I have a big problem on getting the correct instance or at least casting the instance I got with JNDI-lookup to correct interface at Web Sphere Liberty (16.0.0.4, running on Java 7, though using Oracle Java 1.8.0_45 in the back, developing on Eclipse Neon.2).
When I start the server and the ear containing the EJB, I get the following notification into the log:
The server is binding the xxx.interfaces.MyLocal interface of the MyEJB enterprise bean in the xxx-ejb.jar module of the xxx-ear application. The binding location is: java:global/xxx/MyEJB!xxx.interfaces.MyLocal
Then I have a web application (ear) which has a service provider (with #Produces) for the previously started ejb-service, which will provide the JNDI resource as injectable (#Inject) for the rest of the application (a bit tricky thing, the main idea is to allow to change the lookup location from configuration file + do some other stuff also).
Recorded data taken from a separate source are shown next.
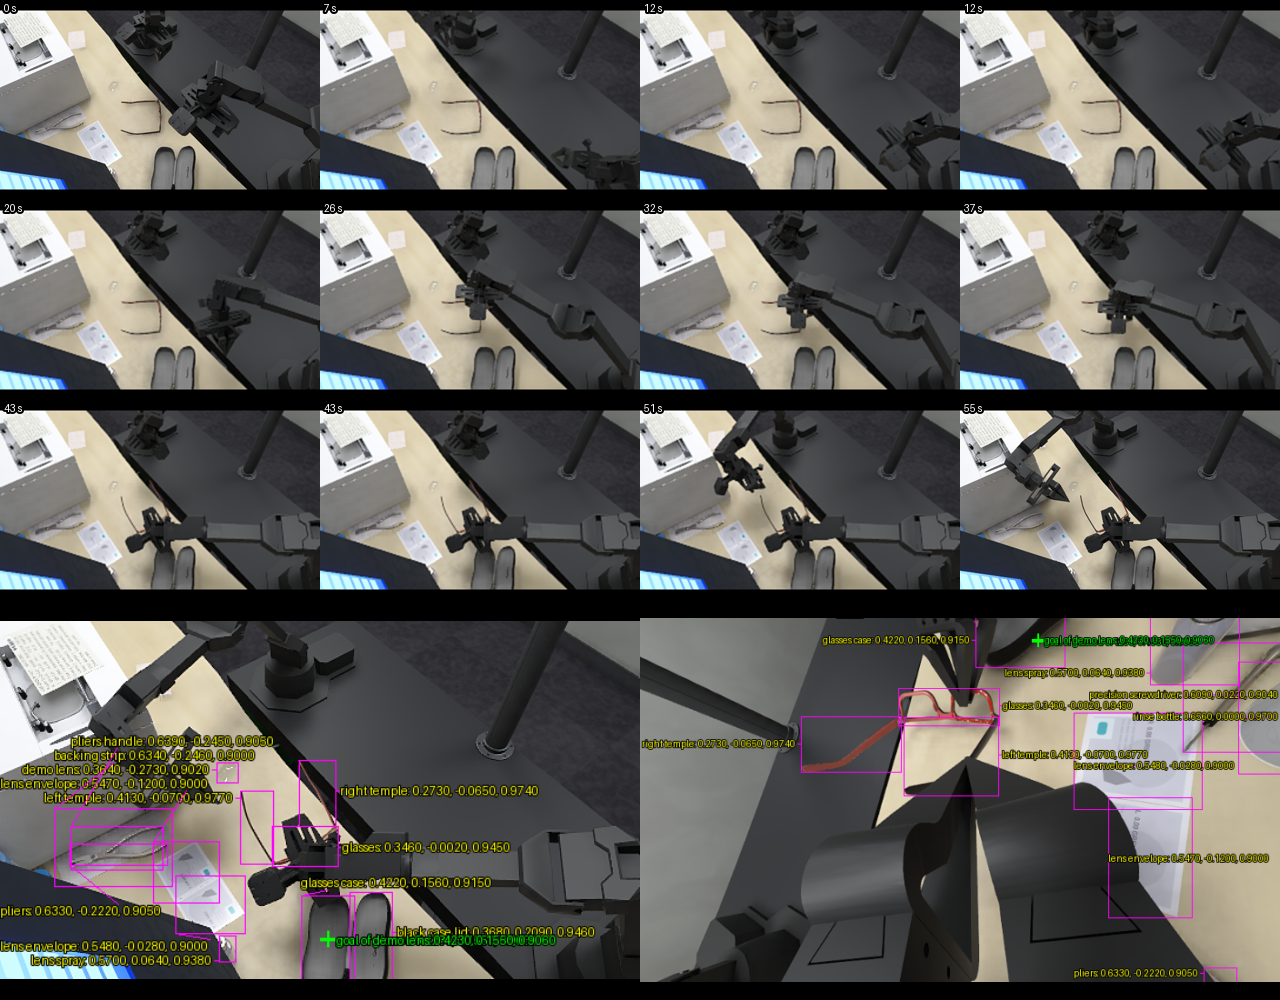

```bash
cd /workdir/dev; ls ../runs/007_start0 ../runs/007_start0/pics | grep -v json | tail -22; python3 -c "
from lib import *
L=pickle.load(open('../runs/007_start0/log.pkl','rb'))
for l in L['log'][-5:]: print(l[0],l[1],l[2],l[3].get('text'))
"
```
It seems to work correctly for all it is supposed to, but when getting the JNDI-resource, it kind of works but not correctly.
If I put the ejb part as a dependency into my web-module, I can inject it directly (#Inject MyLocal myEjb;).
As the injected resource I get an object with the signature:
EJSMyLocal0SLMyEJB_a4549339#cc5d2cdd
with lookup I get an object with signature (at the same time as the inject):
EJSMyLocal0SLMyEJB_a4549339#cdda36a7
(Not the same instance afaik, but the "type" is correct?)
The injected resource is correctly (automatically of course) cast on 'MyLocal' interface and is ok.
When I try to check the resource got with JNDI, it does not qualify as an instance of 'MyLocal' nor as 'MyRemote'? Also the actual cast fails of course with ClassCastException. (MyRemote is basically the same as the MyLocal interface ... MyLocal extends MyRemote, both interfaces are accordingly annotated with #Local and #Remote)
The EJB looks like this at the time of testing...
#Stateless
#Named
#Default
#Local(MyLocal.class)
#Remote(MyRemote.class)
public class MyEJB implements MyLocal, MyRemote { ... }
I also tried to cast the JNDI resource like this.
InitialContext ic = new InitialContext();
Object lookedUpEjb = ic.lookup(lookup); // the 'java:global...' from log
MyRemote jndiEjb = (MyRemote) PortableRemoteObject.narrow(lookedUpEjb, MyRemote.class)
// Tried also casting/checking 'instanceof' to MyLocal...
No difference with that, the same ClassCastException occurs?!
I have the following features in server.xml
<featureManager>
<feature>javaee-7.0</feature>
<feature>ldapRegistry-3.0</feature>
<feature>localConnector-1.0</feature>
<feature>adminCenter-1.0</feature>
<feature>wsSecurity-1.1</feature>
<feature>ejbLite-3.2</feature>
<feature>ejbRemote-3.2</feature>
<feature>cdi-1.2</feature>
<feature>jpa-2.1</feature>
<feature>jsf-2.2</feature>
<feature>jaxrs-2.0</feature>
<feature>jaxws-2.2</feature>
</featureManager>
I found this documentation on the Liberty JNDI functionality:
https://www.ibm.com/support/knowledgecenter/SSAW57_liberty/com.ibm.websphere.wlp.nd.multiplatform.doc/ae/twlp_ejb_remote.html
I can't see where I go wrong. How do I cast that object from JNDI lookup to MyLocal or MyRemote interfaces?
---- Note ----
Using the #EJB annotation is not an option (it works though), since it will be hard coded reference to the resource. I want it to be optional though, thus JNDI lookup. #EJB will cause the app to crash when the resource is not available.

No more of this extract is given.